Le Conseil constitutionnel, par sa décision n° 98-401 DC du 10 juin 1998, examine la conformité de la loi d’orientation et d’incitation relative à la réduction du temps de travail. Ce texte prévoit le passage à trente-cinq heures hebdomadaires tout en instaurant des aides financières pour les entreprises anticipant cette réforme par accord collectif. Soixante députés saisissent la juridiction constitutionnelle en invoquant la violation de la liberté d’entreprendre, du principe d’égalité et de l’exigence de clarté de la loi. Ils critiquent également l’absence de concertation préalable avec les organisations syndicales et l’incompétence négative du législateur concernant les modalités d’application. Le juge constitutionnel rejette l’essentiel des griefs tout en précisant les conditions de mise en œuvre de la réforme par le pouvoir réglementaire. L’analyse portera d’abord sur la préservation de la compétence du législateur avant d’étudier la conciliation entre les droits fondamentaux.
I. L’affirmation de la compétence législative et de la régularité procédurale
A. L’absence d’obligation constitutionnelle de négociation préalable
Les requérants soutiennent que l’élaboration du texte méconnaît le droit constitutionnel de participation faute de concertation préalable avec les partenaires sociaux. Le Conseil constitutionnel écarte ce moyen en soulignant qu’aucune règle constitutionnelle n’oblige le Gouvernement à négocier avant la présentation d’un projet de loi. Il affirme qu’aucune disposition « n’obligent le Gouvernement à faire précéder la présentation au Parlement d’un projet de loi… d’une négociation entre les partenaires sociaux ». Cette solution préserve la plénitude de l’initiative législative appartenant au Premier ministre et aux membres du Parlement conformément à la Constitution. Le législateur demeure donc libre d’organiser le calendrier des discussions sociales sans que cela n’affecte la validité de la procédure législative suivie.
B. La validation du recours à une entrée en vigueur différée
Le législateur peut fixer une durée légale du travail tout en différant son application au premier janvier 2000 ou 2002 selon les effectifs. Cette technique législative respecte l’article 34 de la Constitution car les mesures demeurent suffisamment claires et précises pour les destinataires de la norme. L’article 13 prévoyant un rapport futur ne lie pas le législateur ultérieur et ne subordonne pas l’application de la réforme à de nouvelles règles. Le juge considère que les dispositions critiquées ne sont pas « en fonction des résultats de mesures d’incitation qui sont elles-mêmes déterminées dans la perspective d’une réforme incertaine ». La clarté de la loi est ainsi préservée malgré la complexité du dispositif transitoire mis en place pour accompagner les entreprises.
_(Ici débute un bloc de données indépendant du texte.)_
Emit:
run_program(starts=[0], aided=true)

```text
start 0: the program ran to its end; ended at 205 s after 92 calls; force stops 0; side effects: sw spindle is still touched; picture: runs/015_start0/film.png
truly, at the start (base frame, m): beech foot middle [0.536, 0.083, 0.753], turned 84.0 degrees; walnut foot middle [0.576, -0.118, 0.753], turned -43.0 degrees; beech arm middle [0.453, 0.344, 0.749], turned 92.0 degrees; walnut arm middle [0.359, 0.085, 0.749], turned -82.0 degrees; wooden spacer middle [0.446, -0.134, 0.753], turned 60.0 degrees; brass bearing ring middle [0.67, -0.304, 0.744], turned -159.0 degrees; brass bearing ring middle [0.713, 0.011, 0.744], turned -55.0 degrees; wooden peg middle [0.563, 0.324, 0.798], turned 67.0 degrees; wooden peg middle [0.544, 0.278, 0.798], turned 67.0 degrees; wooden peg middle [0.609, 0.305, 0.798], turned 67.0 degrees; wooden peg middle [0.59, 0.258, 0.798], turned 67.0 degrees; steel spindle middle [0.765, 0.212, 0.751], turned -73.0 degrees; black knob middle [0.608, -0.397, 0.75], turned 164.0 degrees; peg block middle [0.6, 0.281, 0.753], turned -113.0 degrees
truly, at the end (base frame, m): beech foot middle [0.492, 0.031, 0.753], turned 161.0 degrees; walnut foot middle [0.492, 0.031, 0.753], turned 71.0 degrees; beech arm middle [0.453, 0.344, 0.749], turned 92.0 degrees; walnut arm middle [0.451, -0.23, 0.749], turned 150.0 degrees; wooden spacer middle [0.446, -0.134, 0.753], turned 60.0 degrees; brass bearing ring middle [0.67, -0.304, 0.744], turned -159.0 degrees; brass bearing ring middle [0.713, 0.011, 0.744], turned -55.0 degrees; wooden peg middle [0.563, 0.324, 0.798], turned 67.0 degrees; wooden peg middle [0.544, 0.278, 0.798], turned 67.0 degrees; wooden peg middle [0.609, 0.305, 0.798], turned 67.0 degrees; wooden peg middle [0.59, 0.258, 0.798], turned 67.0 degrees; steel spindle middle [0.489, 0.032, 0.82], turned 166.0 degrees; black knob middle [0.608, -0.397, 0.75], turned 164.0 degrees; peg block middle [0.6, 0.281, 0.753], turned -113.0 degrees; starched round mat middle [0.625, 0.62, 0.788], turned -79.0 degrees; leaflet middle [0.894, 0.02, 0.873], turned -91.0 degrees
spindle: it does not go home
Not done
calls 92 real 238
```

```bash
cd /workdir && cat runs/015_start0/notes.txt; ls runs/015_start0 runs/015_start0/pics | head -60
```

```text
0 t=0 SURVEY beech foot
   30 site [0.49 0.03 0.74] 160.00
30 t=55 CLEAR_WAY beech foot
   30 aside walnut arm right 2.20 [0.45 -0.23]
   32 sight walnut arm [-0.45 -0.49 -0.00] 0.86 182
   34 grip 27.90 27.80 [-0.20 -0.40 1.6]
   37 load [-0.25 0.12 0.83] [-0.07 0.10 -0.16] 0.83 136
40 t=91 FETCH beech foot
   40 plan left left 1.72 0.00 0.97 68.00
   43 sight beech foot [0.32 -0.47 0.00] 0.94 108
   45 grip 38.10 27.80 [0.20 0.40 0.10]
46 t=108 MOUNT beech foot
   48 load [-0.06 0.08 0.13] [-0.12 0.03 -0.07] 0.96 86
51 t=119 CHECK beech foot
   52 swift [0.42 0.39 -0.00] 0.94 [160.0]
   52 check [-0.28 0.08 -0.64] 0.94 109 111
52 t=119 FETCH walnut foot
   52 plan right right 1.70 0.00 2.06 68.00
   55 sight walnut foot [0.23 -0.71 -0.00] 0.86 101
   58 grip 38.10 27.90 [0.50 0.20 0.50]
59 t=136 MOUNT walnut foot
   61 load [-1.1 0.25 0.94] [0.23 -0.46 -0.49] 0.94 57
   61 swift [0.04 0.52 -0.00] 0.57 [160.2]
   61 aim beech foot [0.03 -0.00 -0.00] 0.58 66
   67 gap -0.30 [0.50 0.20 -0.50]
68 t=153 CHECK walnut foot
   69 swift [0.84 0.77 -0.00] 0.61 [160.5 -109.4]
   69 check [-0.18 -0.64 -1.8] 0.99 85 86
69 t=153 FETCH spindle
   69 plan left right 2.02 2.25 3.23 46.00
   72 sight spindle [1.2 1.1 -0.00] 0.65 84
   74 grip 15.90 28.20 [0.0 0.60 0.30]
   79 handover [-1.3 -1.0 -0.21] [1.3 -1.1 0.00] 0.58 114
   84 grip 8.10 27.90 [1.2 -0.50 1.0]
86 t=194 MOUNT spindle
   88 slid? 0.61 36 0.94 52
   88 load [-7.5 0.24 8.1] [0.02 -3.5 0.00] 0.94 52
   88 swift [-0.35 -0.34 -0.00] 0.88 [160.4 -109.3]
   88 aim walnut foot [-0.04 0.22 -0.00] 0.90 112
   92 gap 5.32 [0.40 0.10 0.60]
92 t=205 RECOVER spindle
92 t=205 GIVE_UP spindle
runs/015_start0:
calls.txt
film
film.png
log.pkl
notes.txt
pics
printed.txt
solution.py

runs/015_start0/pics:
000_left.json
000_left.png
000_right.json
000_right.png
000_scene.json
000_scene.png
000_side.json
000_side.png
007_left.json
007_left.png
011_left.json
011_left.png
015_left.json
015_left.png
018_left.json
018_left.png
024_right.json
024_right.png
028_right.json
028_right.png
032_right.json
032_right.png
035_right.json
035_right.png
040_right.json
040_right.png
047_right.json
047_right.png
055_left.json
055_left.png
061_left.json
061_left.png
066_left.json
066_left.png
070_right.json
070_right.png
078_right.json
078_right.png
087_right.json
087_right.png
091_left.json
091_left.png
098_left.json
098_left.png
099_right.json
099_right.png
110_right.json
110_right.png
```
II. Une conciliation proportionnée entre objectifs sociaux et libertés économiques
A. L’encadrement de la liberté d’entreprendre par l’objectif de plein emploi
La liberté d’entreprendre subit des limitations justifiées par l’intérêt général si elles ne dénaturent pas la portée de ce droit fondamental de 1789. Le juge estime que la règle nouvelle « ne porte pas à la liberté d’entreprendre une atteinte telle qu’elle en dénaturerait la portée ». Cette restriction s’inscrit dans l’objectif constitutionnel tendant à assurer le droit pour chacun d’obtenir un emploi conformément au Préambule de 1946. Le Conseil constitutionnel refuse de substituer son appréciation à celle du Parlement sur l’efficacité économique de la réduction du temps de travail. Il se borne à vérifier que les modalités retenues ne sont pas manifestement inappropriées à l’objectif de création d’emplois poursuivi par le texte.
B. La justification des distinctions fondées sur des critères objectifs
Le principe d’égalité autorise le législateur à régler de façon différente des situations distinctes pour des motifs d’intérêt général en rapport avec l’objet. Le report de l’échéance pour les petites entreprises constitue une mesure d’adaptation temporaire fondée sur des critères objectifs liés à la gestion du personnel. Le Conseil rappelle que « le principe d’égalité ne s’oppose ni à ce que le législateur règle de façon différente des situations différentes ni à ce qu’il déroge à l’égalité ». Les spécificités d’emploi du personnel d’encadrement justifient également des modalités particulières de décompte du temps de travail sans méconnaître l’égalité entre salariés. La décision valide ainsi la structure différenciée de la réforme qui tient compte des contraintes économiques propres à chaque catégorie d’employeurs.